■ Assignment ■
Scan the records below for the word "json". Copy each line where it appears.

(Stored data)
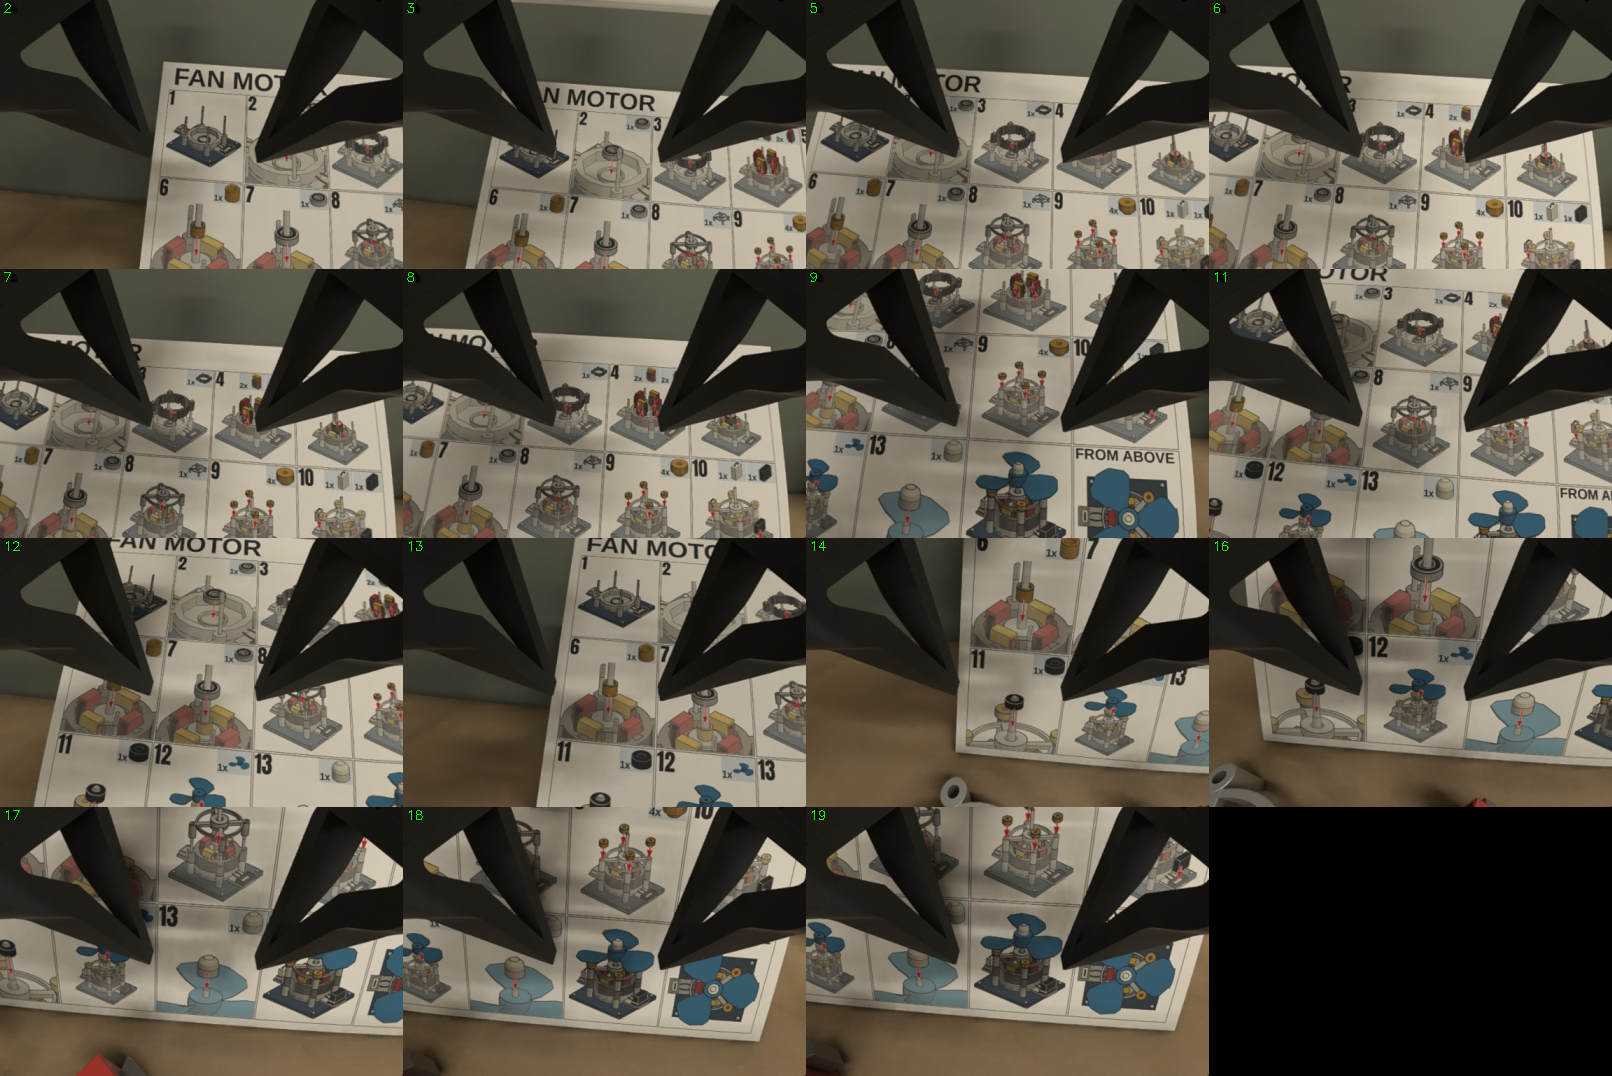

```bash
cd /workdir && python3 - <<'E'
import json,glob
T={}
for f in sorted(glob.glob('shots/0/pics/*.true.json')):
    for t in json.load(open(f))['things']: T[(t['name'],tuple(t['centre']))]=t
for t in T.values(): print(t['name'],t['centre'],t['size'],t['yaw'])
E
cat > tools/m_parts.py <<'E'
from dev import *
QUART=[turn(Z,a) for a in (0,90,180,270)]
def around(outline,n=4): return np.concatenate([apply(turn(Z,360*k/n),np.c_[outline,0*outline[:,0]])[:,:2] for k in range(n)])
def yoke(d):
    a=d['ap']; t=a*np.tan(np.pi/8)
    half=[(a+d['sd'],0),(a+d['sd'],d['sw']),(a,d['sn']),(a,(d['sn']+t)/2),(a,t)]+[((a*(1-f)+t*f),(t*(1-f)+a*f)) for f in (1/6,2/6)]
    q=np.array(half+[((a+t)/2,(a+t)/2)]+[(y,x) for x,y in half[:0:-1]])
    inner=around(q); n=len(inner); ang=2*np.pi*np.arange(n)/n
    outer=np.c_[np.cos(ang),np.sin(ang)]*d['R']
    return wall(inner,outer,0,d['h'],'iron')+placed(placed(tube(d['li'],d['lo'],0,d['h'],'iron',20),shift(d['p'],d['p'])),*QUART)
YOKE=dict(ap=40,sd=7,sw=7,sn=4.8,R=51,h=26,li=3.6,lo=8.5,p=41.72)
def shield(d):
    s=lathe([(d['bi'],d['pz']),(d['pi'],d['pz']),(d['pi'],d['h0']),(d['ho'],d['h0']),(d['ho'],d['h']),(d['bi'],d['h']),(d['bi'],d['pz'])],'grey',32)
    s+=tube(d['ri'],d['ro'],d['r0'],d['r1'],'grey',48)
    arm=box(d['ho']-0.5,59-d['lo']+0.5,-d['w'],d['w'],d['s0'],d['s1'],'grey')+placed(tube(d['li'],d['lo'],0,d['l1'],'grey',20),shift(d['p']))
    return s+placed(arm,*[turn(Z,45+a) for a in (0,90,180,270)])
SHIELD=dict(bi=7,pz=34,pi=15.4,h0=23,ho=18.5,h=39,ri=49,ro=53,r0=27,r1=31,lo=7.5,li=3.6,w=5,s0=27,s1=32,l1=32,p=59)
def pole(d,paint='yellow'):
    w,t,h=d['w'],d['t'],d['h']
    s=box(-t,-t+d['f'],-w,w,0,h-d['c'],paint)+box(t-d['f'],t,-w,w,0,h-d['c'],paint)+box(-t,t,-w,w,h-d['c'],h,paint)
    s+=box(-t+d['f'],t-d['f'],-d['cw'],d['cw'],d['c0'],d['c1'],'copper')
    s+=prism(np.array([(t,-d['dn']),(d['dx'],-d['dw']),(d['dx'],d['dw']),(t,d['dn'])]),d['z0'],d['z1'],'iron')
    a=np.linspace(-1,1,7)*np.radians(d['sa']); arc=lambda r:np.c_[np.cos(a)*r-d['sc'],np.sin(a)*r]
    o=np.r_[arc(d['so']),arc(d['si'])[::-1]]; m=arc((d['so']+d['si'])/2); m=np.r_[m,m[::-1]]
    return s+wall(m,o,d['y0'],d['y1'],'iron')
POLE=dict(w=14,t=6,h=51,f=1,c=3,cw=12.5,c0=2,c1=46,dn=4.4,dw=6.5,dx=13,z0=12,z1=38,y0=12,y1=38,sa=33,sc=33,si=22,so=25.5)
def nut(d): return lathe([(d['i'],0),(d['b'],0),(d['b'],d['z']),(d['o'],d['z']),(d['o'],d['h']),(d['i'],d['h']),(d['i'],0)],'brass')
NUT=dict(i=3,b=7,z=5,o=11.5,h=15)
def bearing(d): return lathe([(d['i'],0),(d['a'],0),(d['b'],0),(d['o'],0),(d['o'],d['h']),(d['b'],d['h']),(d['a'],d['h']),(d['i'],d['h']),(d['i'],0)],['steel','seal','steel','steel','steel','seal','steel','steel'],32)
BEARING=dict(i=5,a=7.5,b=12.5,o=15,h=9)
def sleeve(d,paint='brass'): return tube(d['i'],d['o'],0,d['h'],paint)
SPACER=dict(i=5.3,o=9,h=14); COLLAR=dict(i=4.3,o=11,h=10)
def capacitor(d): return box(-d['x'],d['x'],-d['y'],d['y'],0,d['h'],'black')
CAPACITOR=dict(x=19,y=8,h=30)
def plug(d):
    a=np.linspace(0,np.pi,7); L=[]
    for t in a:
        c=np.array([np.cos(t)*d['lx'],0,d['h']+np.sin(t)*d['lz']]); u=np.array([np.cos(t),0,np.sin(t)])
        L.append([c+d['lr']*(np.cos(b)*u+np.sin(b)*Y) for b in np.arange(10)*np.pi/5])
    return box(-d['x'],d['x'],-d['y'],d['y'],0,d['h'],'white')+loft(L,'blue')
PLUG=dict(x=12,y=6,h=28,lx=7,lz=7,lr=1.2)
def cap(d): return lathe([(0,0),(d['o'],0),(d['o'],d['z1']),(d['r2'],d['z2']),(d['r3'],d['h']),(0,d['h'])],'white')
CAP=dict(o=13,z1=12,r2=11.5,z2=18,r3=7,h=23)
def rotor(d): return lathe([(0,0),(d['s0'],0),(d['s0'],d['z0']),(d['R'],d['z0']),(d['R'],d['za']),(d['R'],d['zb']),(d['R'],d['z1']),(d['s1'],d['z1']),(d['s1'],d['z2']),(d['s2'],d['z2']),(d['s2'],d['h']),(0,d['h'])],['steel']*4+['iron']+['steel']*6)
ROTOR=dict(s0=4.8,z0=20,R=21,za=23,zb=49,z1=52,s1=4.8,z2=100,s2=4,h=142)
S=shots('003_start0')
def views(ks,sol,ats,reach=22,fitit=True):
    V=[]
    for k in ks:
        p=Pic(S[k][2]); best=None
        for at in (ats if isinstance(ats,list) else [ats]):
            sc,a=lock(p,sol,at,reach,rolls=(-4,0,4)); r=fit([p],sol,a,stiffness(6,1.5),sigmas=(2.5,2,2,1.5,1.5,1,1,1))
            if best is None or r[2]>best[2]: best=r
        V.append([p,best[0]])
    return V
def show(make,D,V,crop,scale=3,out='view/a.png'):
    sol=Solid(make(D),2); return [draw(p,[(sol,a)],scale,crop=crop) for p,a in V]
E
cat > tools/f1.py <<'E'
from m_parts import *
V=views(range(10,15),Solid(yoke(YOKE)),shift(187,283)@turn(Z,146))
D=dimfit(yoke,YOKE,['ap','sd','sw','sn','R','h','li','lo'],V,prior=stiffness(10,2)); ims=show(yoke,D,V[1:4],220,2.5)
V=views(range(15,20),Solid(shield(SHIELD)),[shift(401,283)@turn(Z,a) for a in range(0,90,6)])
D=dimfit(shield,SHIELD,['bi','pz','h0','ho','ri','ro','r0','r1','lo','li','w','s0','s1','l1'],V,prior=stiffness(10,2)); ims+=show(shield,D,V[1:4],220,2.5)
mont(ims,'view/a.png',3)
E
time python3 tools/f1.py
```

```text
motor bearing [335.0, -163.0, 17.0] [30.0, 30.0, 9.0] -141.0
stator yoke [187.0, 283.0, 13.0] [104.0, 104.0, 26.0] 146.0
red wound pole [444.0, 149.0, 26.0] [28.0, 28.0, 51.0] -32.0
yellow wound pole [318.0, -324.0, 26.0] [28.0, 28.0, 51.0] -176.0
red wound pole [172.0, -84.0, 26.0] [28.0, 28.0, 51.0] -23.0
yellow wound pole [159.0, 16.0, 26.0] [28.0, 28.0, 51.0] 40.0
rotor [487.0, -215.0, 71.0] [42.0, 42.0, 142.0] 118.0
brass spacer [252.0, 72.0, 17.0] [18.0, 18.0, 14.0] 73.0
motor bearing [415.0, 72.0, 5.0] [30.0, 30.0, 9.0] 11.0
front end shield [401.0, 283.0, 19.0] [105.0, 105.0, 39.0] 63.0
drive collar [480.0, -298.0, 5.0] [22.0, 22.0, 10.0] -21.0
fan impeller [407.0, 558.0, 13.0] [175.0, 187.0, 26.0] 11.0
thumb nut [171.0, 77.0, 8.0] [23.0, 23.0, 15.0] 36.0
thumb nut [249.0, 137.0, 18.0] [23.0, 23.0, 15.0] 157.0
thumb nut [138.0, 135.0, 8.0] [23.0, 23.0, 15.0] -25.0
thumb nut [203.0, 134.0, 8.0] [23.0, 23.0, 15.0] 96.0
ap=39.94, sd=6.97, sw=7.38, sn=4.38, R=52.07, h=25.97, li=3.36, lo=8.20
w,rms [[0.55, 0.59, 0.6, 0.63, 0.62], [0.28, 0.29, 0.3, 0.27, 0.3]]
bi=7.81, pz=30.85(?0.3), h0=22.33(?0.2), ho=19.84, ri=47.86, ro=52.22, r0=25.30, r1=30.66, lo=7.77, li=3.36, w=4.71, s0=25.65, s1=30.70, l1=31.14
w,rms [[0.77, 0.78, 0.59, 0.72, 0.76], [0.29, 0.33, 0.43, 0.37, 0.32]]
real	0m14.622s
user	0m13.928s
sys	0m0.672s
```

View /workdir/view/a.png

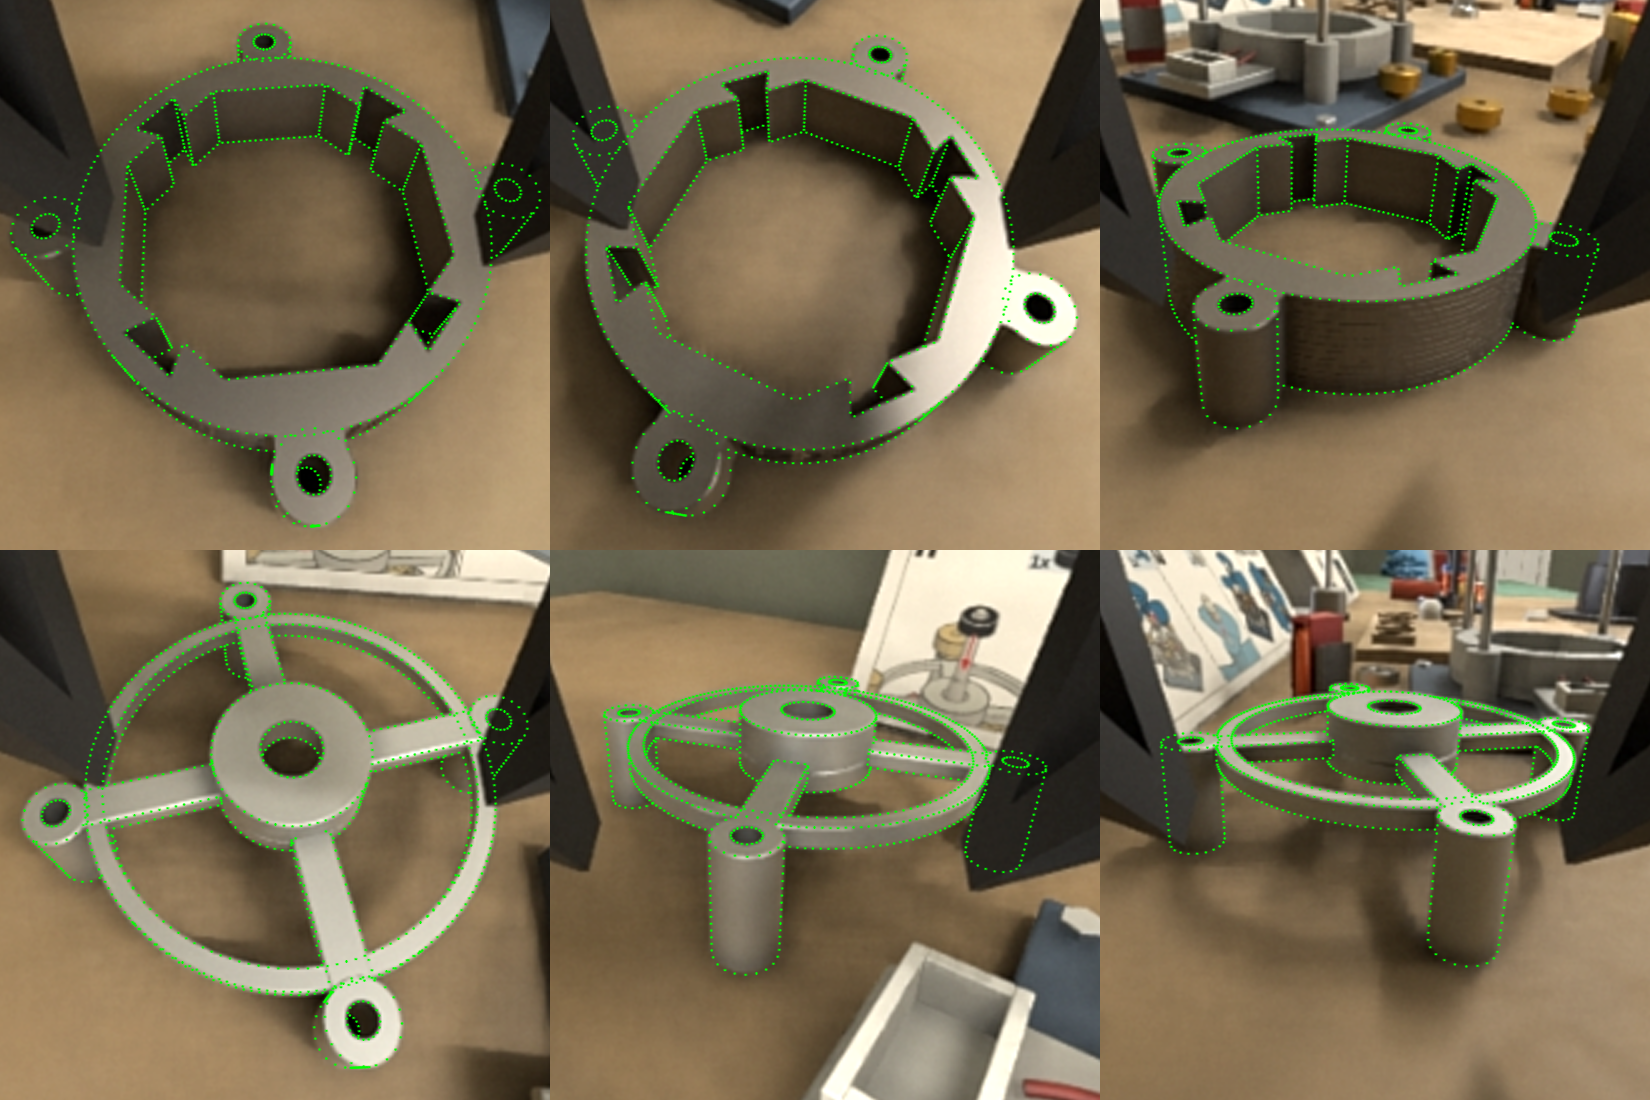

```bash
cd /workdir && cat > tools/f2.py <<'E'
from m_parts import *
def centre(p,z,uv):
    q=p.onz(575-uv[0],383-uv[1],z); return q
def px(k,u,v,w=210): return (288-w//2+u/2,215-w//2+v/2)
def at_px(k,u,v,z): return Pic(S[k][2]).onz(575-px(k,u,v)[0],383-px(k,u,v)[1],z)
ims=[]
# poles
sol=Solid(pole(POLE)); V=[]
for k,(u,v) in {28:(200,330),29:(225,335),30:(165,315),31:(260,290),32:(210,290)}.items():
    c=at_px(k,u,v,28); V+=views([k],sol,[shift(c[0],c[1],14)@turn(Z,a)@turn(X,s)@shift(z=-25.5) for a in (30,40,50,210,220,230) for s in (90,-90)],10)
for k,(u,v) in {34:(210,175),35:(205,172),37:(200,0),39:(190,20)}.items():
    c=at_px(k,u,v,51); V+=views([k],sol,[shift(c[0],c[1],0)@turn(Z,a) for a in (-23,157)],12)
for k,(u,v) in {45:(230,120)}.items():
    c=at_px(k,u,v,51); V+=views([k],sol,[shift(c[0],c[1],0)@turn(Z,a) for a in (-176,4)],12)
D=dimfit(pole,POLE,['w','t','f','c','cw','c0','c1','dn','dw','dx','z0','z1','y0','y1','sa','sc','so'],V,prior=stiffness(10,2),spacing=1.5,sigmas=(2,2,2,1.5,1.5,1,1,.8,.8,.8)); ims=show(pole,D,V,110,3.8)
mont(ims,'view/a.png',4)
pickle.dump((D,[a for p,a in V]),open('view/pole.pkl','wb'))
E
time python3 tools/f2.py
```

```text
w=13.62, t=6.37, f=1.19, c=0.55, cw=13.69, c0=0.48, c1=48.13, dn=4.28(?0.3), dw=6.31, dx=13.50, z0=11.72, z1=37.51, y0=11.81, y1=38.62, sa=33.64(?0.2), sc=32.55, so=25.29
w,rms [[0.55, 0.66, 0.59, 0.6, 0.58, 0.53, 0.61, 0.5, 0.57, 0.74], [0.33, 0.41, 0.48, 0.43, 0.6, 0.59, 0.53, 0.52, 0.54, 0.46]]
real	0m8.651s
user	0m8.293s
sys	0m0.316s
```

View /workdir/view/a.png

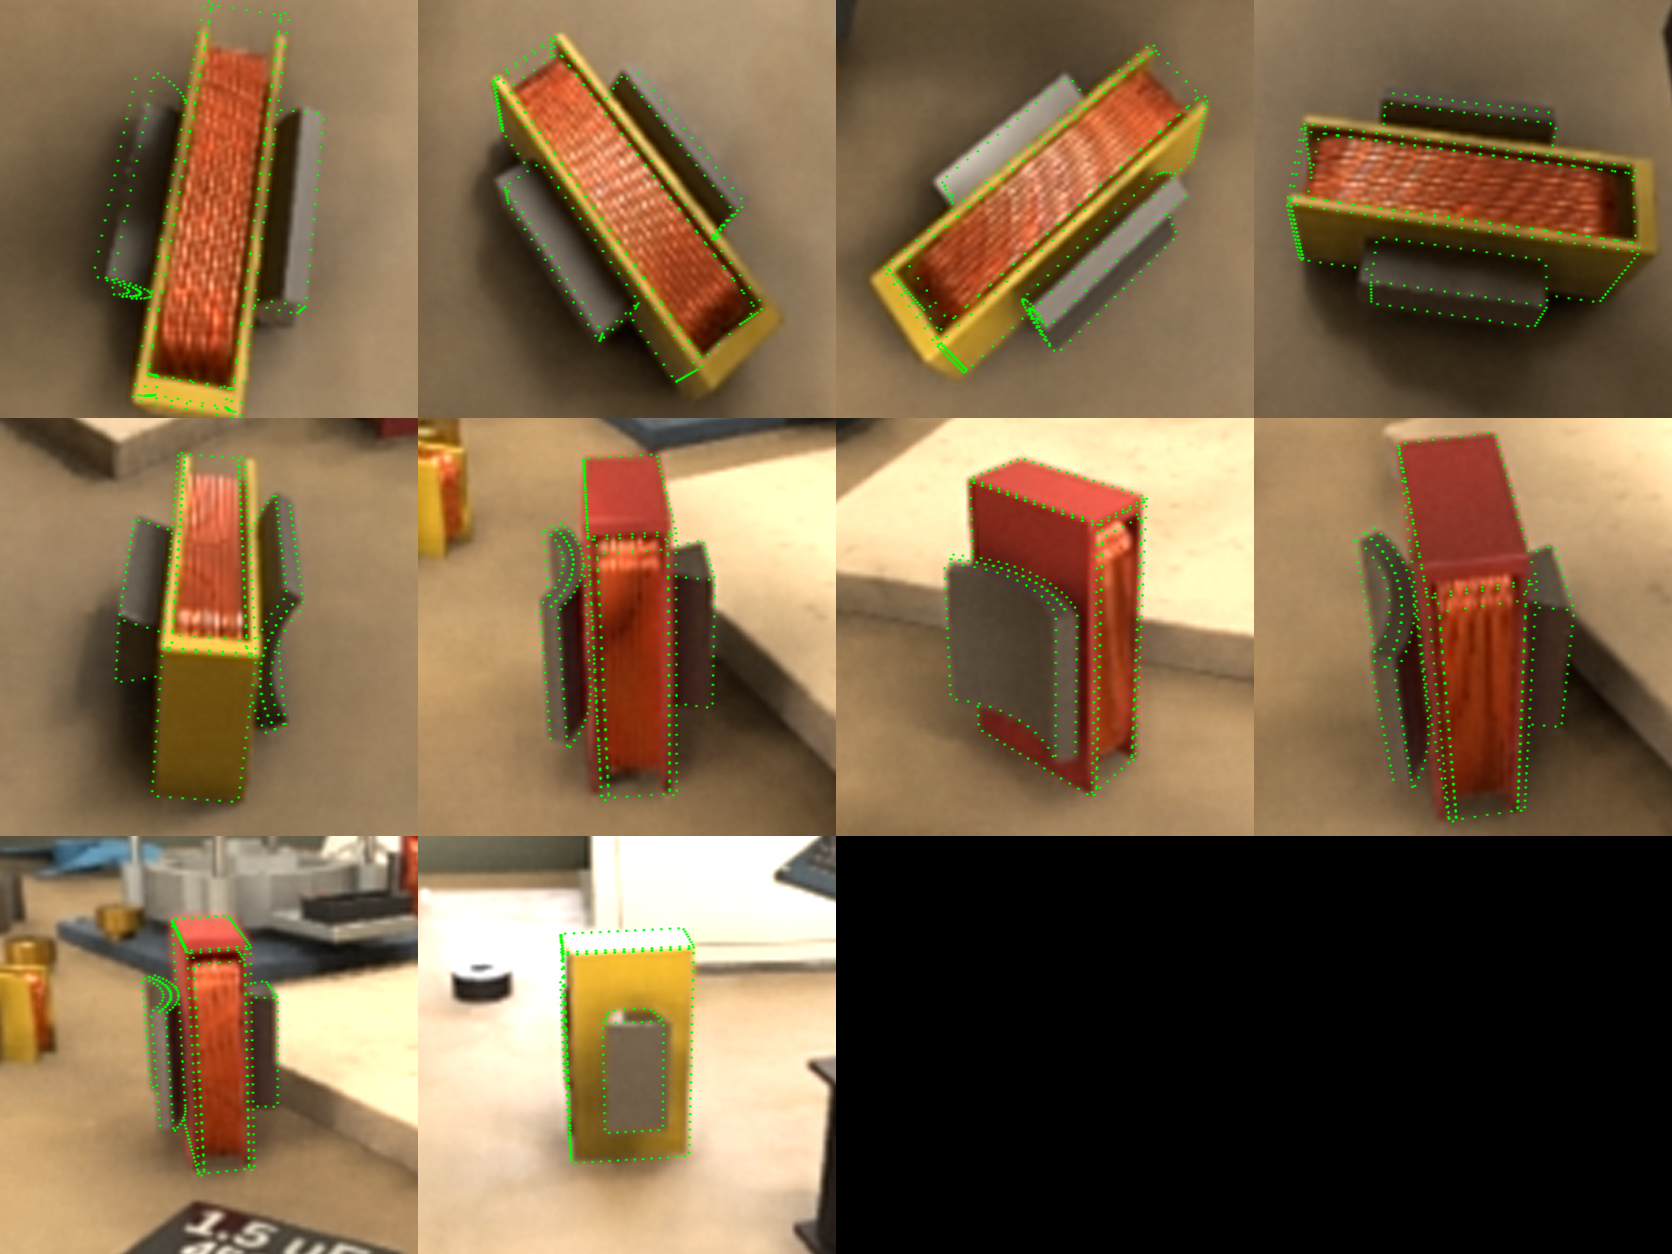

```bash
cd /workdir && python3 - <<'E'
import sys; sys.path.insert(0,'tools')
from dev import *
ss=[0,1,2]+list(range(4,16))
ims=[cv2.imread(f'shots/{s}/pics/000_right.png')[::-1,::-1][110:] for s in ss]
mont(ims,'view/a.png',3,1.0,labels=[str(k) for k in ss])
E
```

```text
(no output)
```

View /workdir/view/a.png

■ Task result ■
import json,glob
for f in sorted(glob.glob('shots/0/pics/*.true.json')):
    for t in json.load(open(f))['things']: T[(t['name'],tuple(t['centre']))]=t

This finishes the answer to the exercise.